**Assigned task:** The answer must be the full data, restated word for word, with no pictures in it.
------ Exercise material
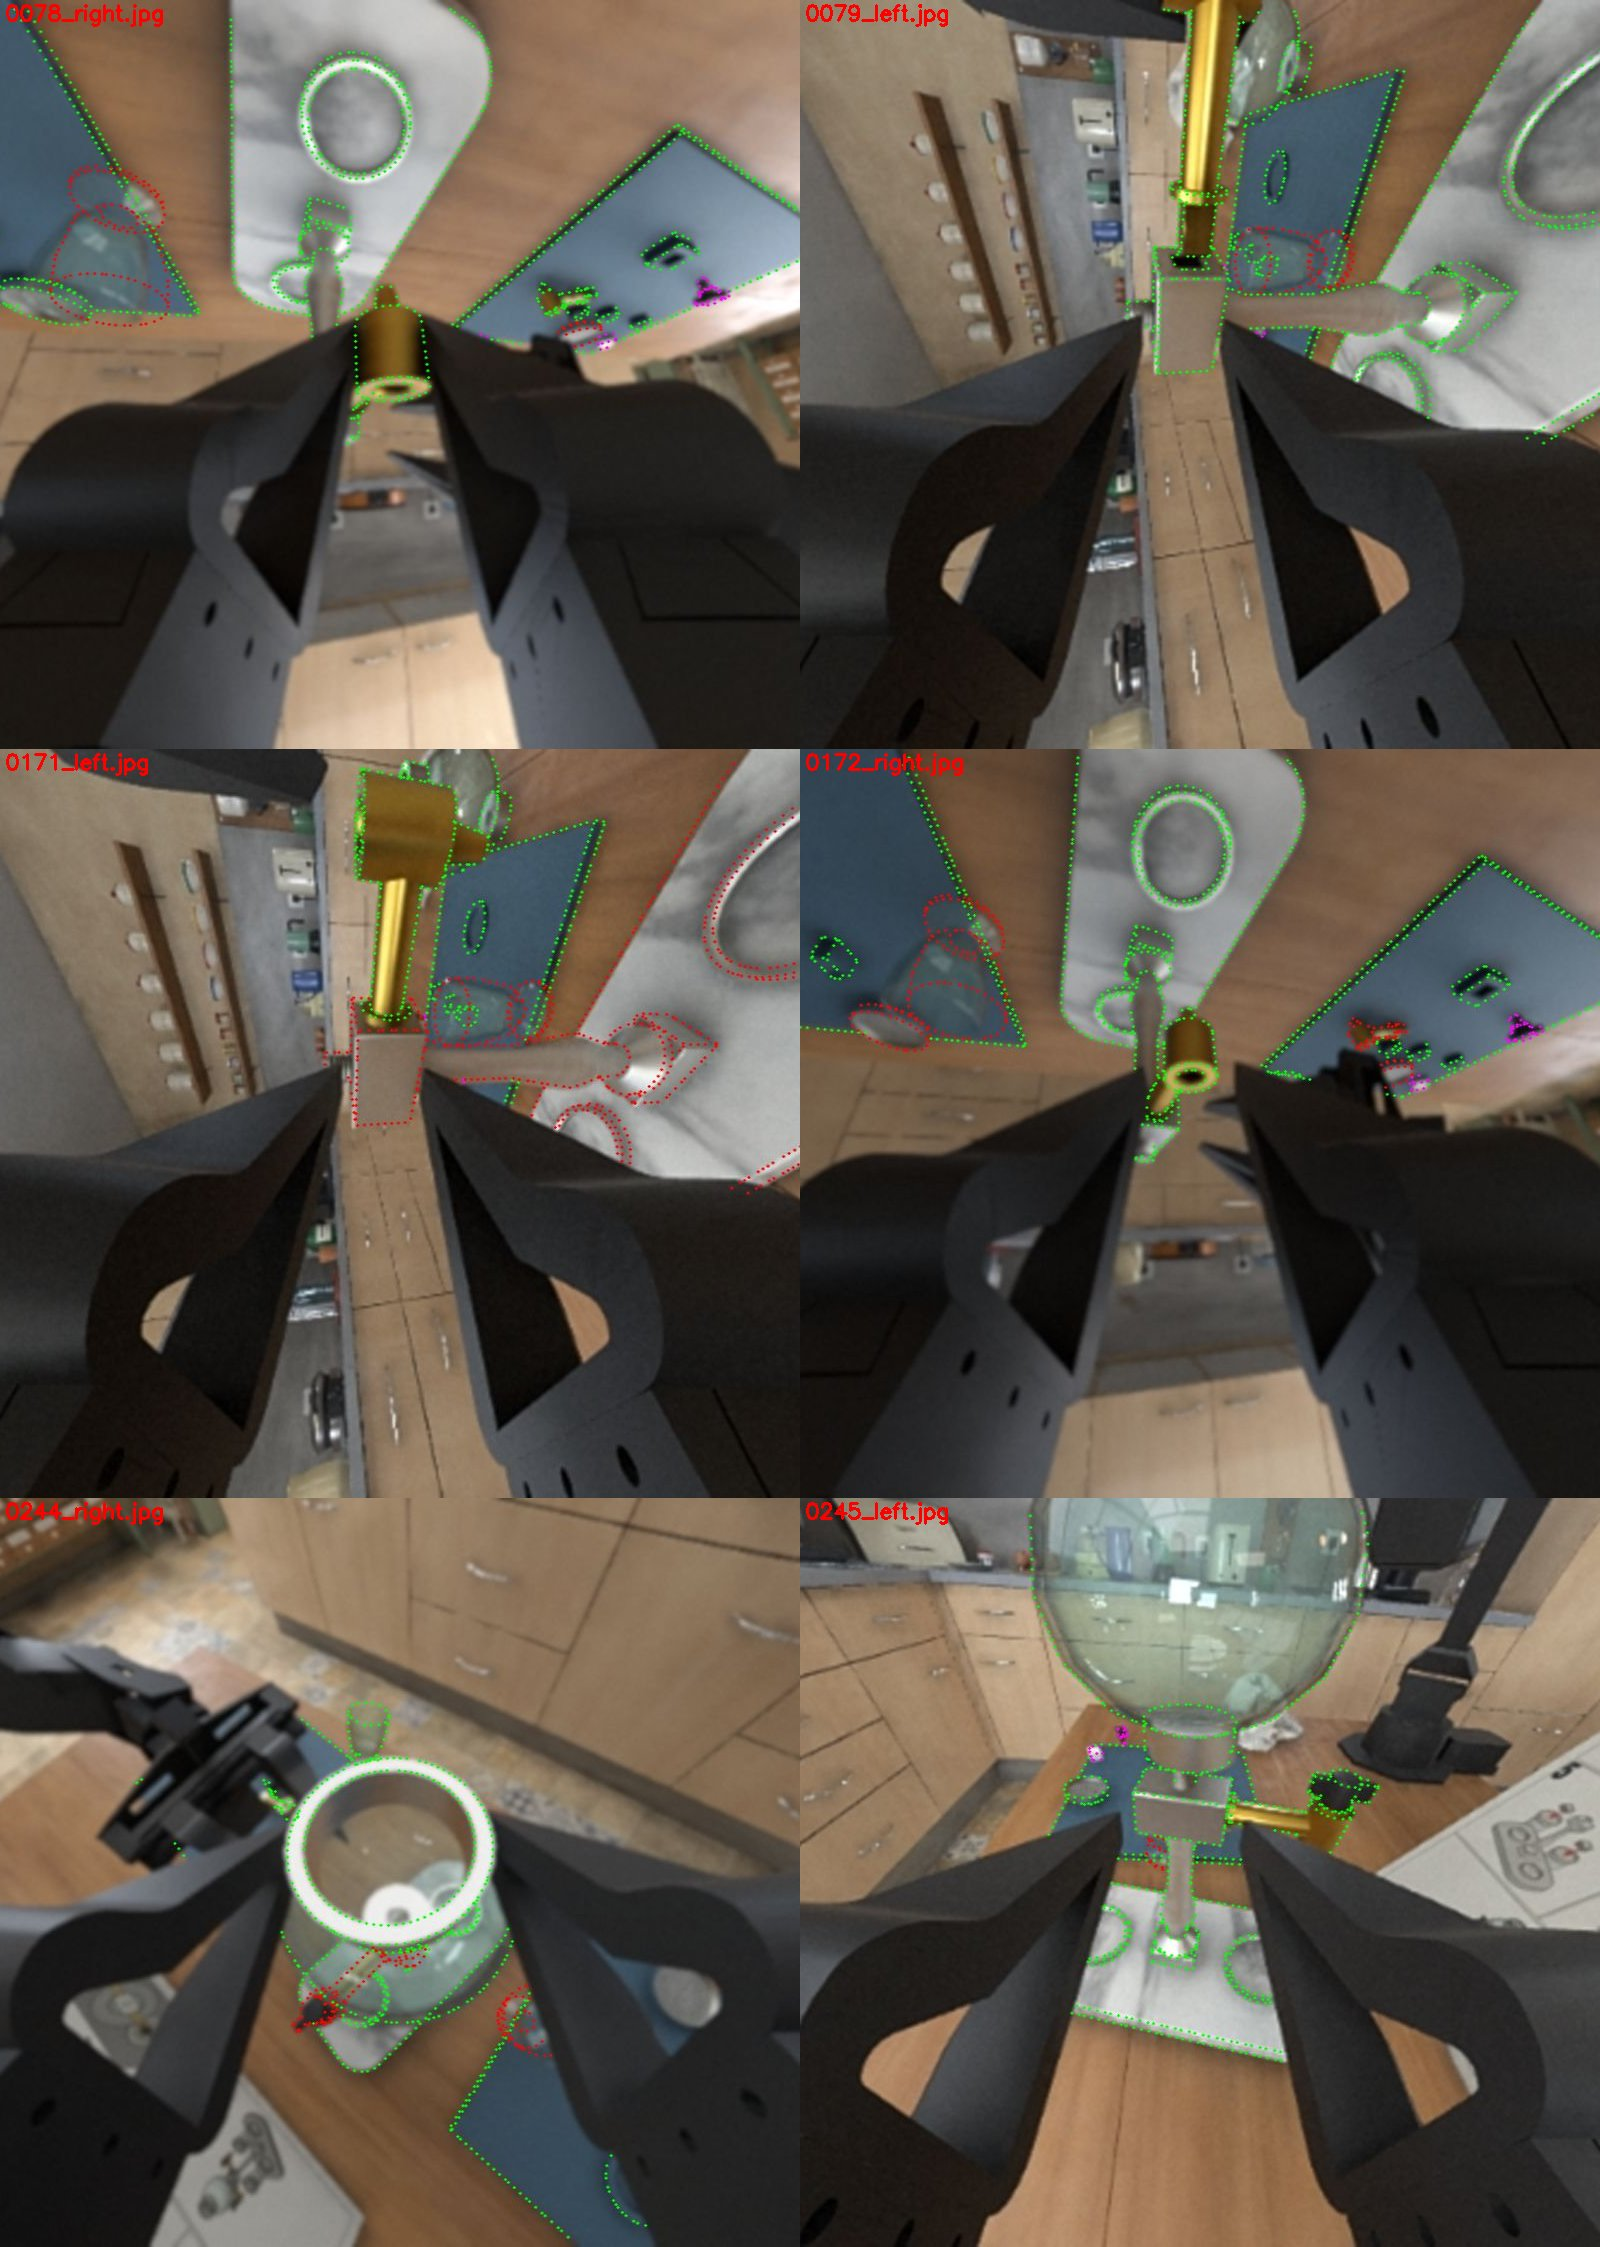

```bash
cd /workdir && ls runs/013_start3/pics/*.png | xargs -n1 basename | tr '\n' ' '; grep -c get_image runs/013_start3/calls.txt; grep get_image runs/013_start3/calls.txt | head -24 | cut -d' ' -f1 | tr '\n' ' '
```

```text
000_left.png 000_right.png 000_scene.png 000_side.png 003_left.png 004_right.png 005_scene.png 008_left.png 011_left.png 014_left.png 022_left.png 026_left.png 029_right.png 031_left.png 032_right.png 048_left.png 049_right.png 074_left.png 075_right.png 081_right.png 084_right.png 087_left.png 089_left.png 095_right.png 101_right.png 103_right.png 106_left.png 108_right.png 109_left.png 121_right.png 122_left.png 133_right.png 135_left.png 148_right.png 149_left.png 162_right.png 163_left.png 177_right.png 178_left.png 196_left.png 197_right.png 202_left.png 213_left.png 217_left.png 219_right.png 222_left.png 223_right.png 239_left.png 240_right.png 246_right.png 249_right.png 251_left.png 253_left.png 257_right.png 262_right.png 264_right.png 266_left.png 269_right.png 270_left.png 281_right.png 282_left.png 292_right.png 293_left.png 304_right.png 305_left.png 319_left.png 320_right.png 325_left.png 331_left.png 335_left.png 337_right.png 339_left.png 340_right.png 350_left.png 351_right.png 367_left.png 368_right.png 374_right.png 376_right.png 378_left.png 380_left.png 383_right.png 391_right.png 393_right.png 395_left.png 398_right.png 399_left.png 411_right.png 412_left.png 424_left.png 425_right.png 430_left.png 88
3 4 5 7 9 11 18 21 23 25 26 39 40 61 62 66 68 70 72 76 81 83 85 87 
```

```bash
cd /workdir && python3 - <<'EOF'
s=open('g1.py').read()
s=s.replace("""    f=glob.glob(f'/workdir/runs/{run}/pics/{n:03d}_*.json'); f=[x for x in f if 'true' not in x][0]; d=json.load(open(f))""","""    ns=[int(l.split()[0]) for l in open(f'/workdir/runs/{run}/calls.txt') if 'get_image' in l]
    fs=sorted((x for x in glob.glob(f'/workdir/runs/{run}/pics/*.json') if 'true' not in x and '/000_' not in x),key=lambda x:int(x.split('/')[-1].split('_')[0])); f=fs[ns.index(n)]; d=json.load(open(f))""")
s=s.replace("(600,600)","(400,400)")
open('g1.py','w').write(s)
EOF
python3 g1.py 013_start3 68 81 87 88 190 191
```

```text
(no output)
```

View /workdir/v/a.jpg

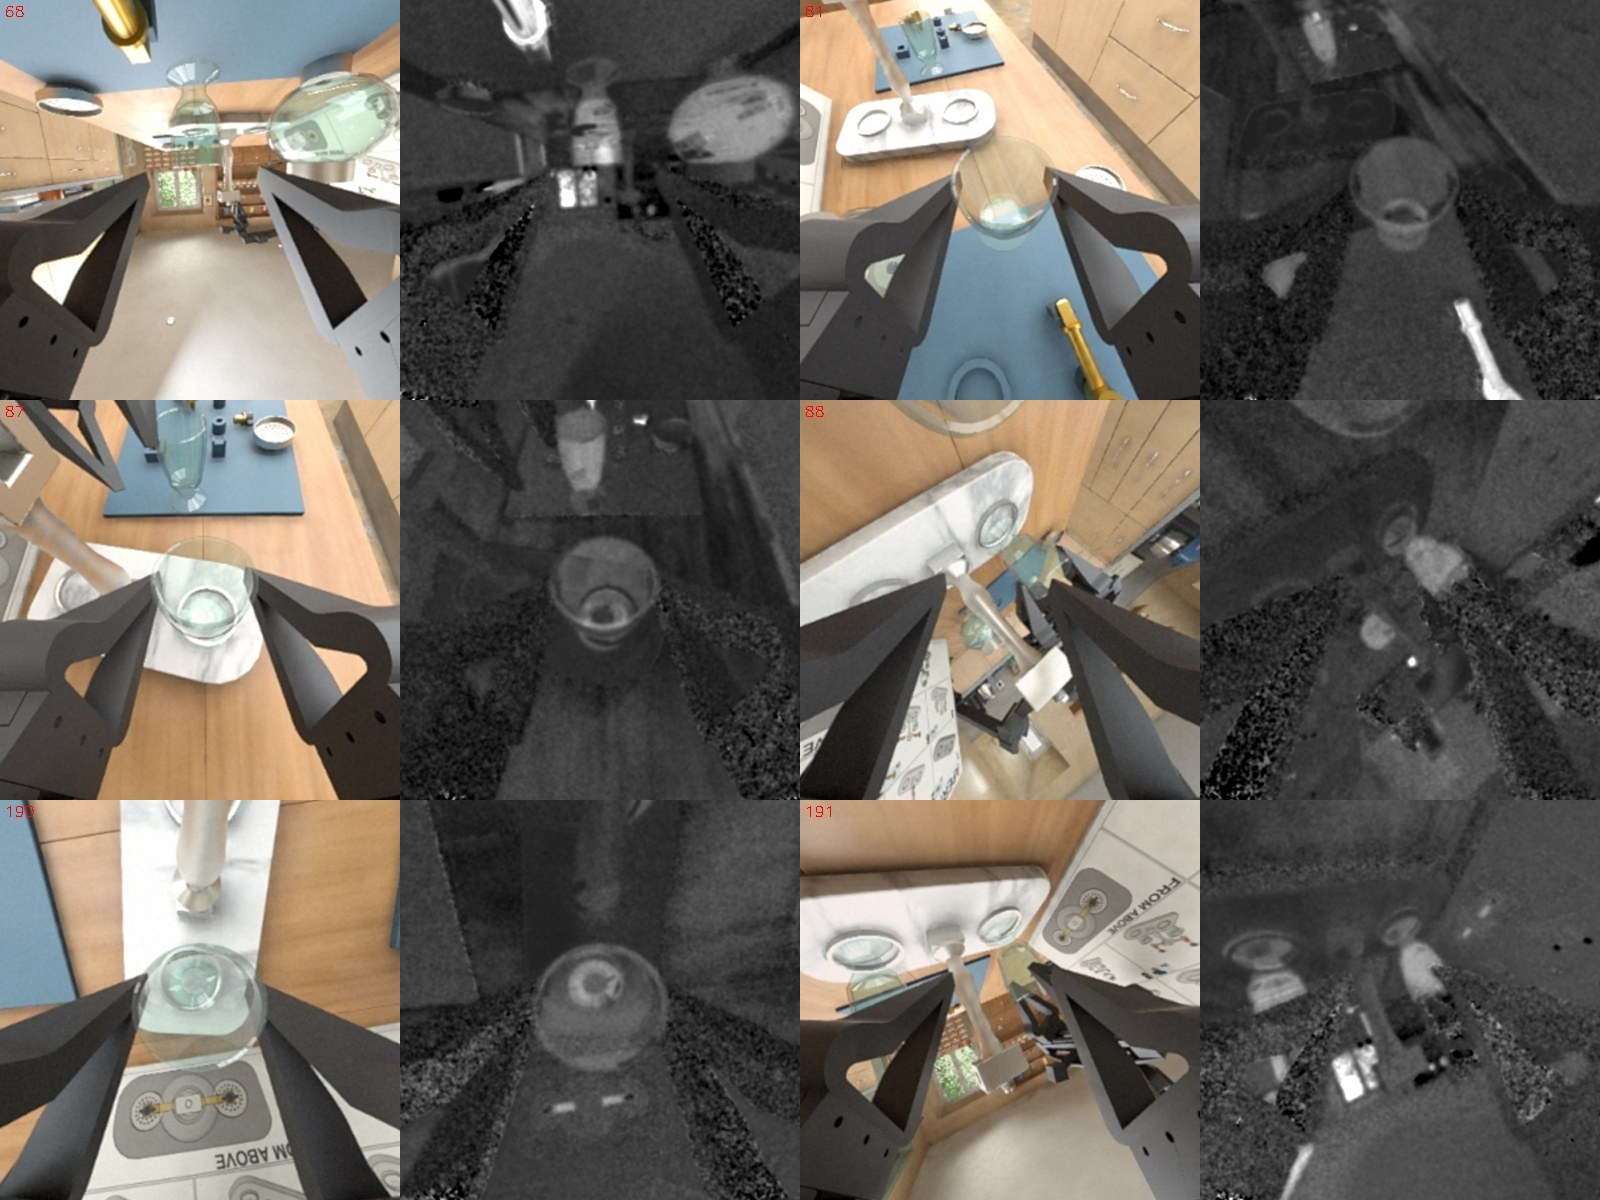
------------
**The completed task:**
```bash
cd /workdir && ls runs/013_start3/pics/*.png | xargs -n1 basename | tr '\n' ' '; grep -c get_image runs/013_start3/calls.txt; grep get_image runs/013_start3/calls.txt | head -24 | cut -d' ' -f1 | tr '\n' ' '
```

```text
000_left.png 000_right.png 000_scene.png 000_side.png 003_left.png 004_right.png 005_scene.png 008_left.png 011_left.png 014_left.png 022_left.png 026_left.png 029_right.png 031_left.png 032_right.png 048_left.png 049_right.png 074_left.png 075_right.png 081_right.png 084_right.png 087_left.png 089_left.png 095_right.png 101_right.png 103_right.png 106_left.png 108_right.png 109_left.png 121_right.png 122_left.png 133_right.png 135_left.png 148_right.png 149_left.png 162_right.png 163_left.png 177_right.png 178_left.png 196_left.png 197_right.png 202_left.png 213_left.png 217_left.png 219_right.png 222_left.png 223_right.png 239_left.png 240_right.png 246_right.png 249_right.png 251_left.png 253_left.png 257_right.png 262_right.png 264_right.png 266_left.png 269_right.png 270_left.png 281_right.png 282_left.png 292_right.png 293_left.png 304_right.png 305_left.png 319_left.png 320_right.png 325_left.png 331_left.png 335_left.png 337_right.png 339_left.png 340_right.png 350_left.png 351_right.png 367_left.png 368_right.png 374_right.png 376_right.png 378_left.png 380_left.png 383_right.png 391_right.png 393_right.png 395_left.png 398_right.png 399_left.png 411_right.png 412_left.png 424_left.png 425_right.png 430_left.png 88
3 4 5 7 9 11 18 21 23 25 26 39 40 61 62 66 68 70 72 76 81 83 85 87 
```

```bash
cd /workdir && python3 - <<'EOF'
s=open('g1.py').read()
s=s.replace("""    f=glob.glob(f'/workdir/runs/{run}/pics/{n:03d}_*.json'); f=[x for x in f if 'true' not in x][0]; d=json.load(open(f))""","""    ns=[int(l.split()[0]) for l in open(f'/workdir/runs/{run}/calls.txt') if 'get_image' in l]
    fs=sorted((x for x in glob.glob(f'/workdir/runs/{run}/pics/*.json') if 'true' not in x and '/000_' not in x),key=lambda x:int(x.split('/')[-1].split('_')[0])); f=fs[ns.index(n)]; d=json.load(open(f))""")
s=s.replace("(600,600)","(400,400)")
open('g1.py','w').write(s)
EOF
python3 g1.py 013_start3 68 81 87 88 190 191
```

```text
(no output)
```

View /workdir/v/a.jpg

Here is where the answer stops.